How to diagonalize a special block two-by-two matrix

Question

I have a special block two-by-two matrix as \begin{equation} \mathcal{A}=\begin{bmatrix} & -I_n\\ A & \end{bmatrix}, \end{equation} where $I_n$ is an identity matrix of order $n$ and $A\in\mathbb{R}^{n\times n}$ is a symmetric positive definite matrix with the eigenvalue decomposition $A = V_AD_AV^{-1}_A$. Can I prove that the matrix $\mathcal{A}$ is also diagonalizable?
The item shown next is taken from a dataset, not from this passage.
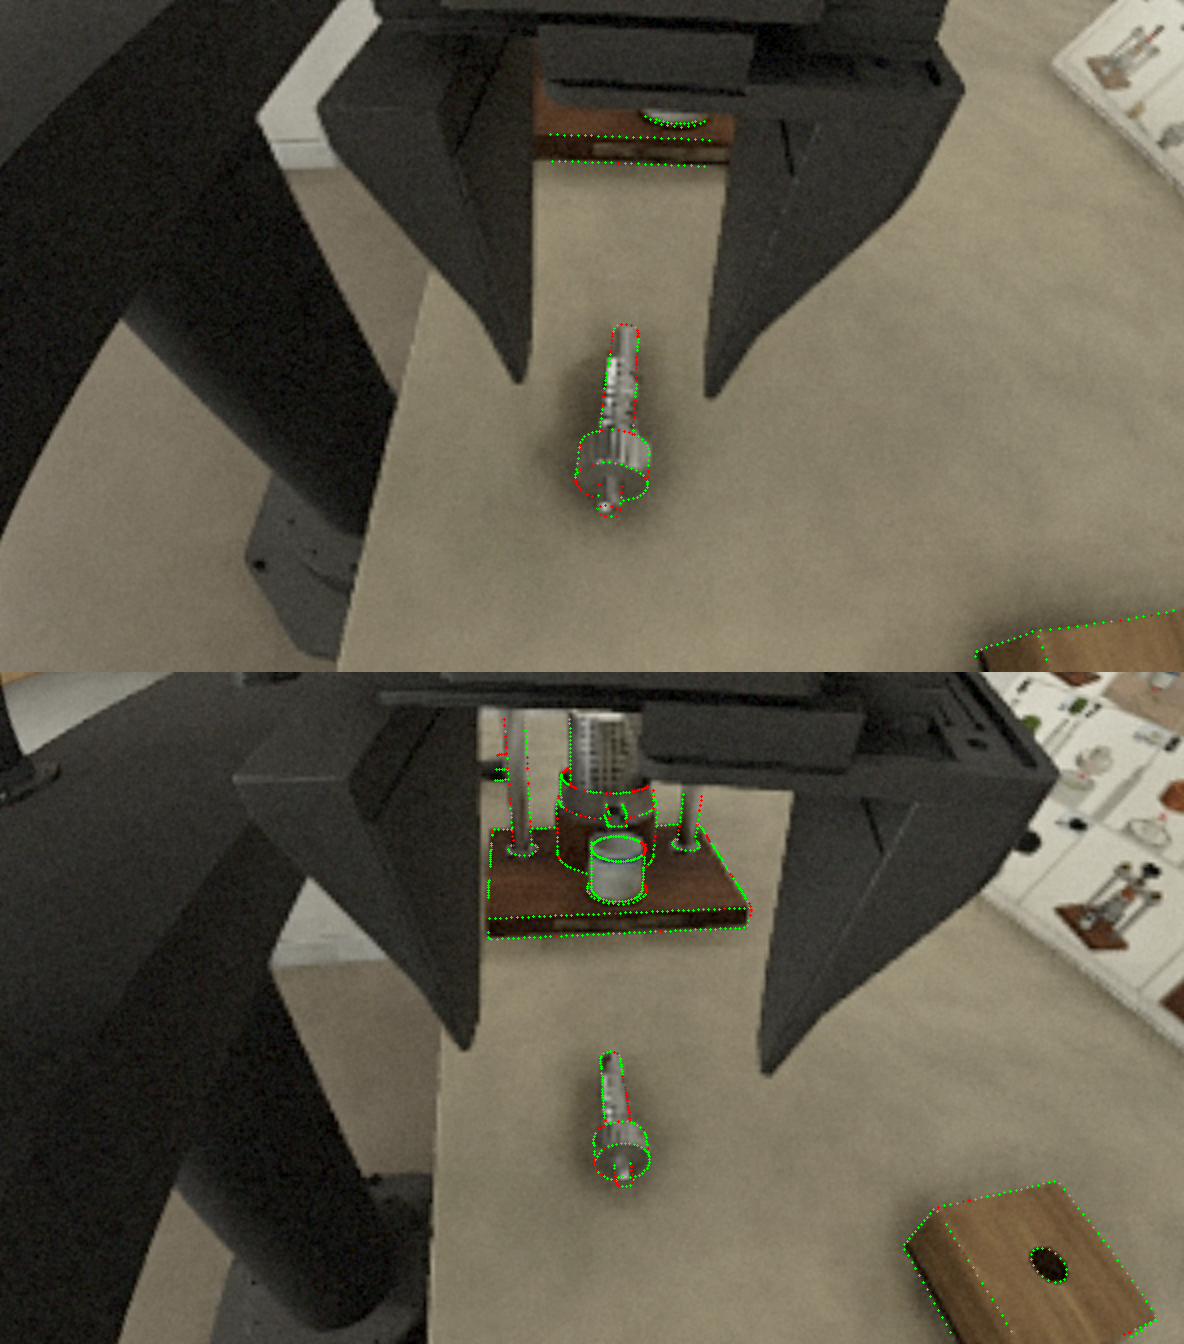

If yes, can I write the explicit form of its eigenvalue decomposition?

Answer 1

As $A$ and $-I_n$ commute, you can just diagonalize this in the usual way, treating $A$ and $-I_n$ as numbers. This will seem a little unusual as you will have to take the square root of $A$, but this is not a problem as $A$ is positive definite. So, in the first step you end up with the block diagonal matrix $\tilde{D} := \begin{pmatrix} -i\sqrt{A} & 0 \\ 0 & i\sqrt{A} \end{pmatrix}$ and the transformation matrix $\tilde{V} := \begin{pmatrix} -i\sqrt{A^{-1}} & i\sqrt{A^{-1}} \\ I_n & I_n \end{pmatrix}$. The two blocks of $\tilde{D}$ can now be diagonalized as usual, using $\sqrt{A} = V_A\sqrt{D_A}V_A^{-1}$.